Nel lusso, in forte calo TOD'S (-7,9%) nonostante i ricavi del primo trimestre resi noti ieri siano stati superiori alle attese, con la conferma del consensus per l'anno nonostante il rallentamento del mercato cinese. Banca Akros sottolinea che "il trimestre è stato buono anche, anche migliore delle attese, tuttavia non vediamo alcun trigger sul titolo nel breve termine. Un possibile cambio di scenario potrebbe avvenire non appena i negozi in Cina riapriranno". Alcuni broker hanno inoltre tagliato i prezzi obiettivo sulle azioni.

Prosegue la fase negativa per DIASORIN in flessione del 6,5% e nuovi minimi da 2,2 anni nonostante un trimestre molto positivo e la guidance per l'anno migliore delle attese. Le vendite stanno investendo un po' tutto il settore della salute, come RECORDATI (-5%) che ha ieri ha presentato il trimestre e confermato la guidance e AMPLIFON (-5,6%). A pesare la rotazione settoriale che sta penalizzando il comparto.

Poste Italiane sale dello 0,74% dopo i dati sul trimestre comunque sopra le attese.

Snam flette dello 0,7%, ma nettamente meglio dell'indice dopo il trimestre.

In forte calo NEXI (-3,6%) con il titolo quasi al livello del prezzo di Ipo in attesa dei risultati trimestrali oggi.

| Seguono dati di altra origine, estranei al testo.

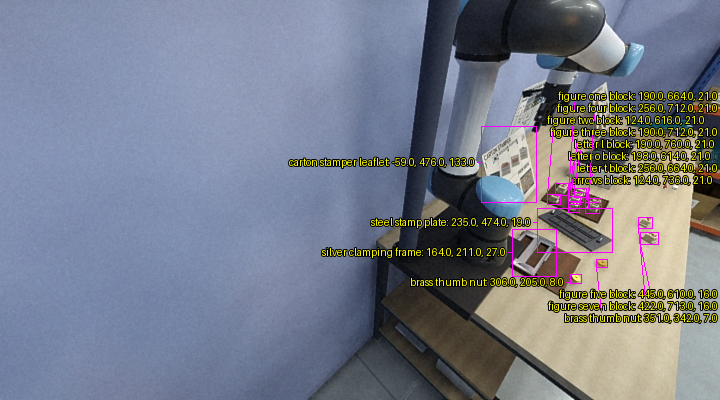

In controtrend, sale di oltre l'1% STM nel giorno del capital market day. Il semiconduttore franco-italiano vede ricavi oltre i 20 miliardi di dollari tra il 2025 e il 2027 trainati dalla domanda nei settori automobilistico, industriale e degli smartphone. Per quest'anno i ricavi sono indicati tra 14,8 e 15,3 miliardi di dollari. Secondo Equita, "i nuovi obiettivi finanziari di medio termine sono significativamente sopra le attese".

Ben raccolta anche Brembo in crescita del 5% circa promossa da Exane Bnp Paribas a "Neutral" da "Underperform" con prezzo obiettivo a 10,3 euro da 10,1 euro precedente dopo il trimetsre sopra le attese

Infine, nel settore del calcio, venduta la Juventus (-1,6%) dopo la sconfitta ieri sera nella finale di Coppa Italia vinta dall'Inter. As Roma guadagna il 15% e si adegua al prezzo dell'Opa residuale di 0,43 euro lanciata da Dan Friedkin sul 13,2% delle azioni della società, di cui già detiene l'86,8% del capitale sociale, finalizzata al delisting.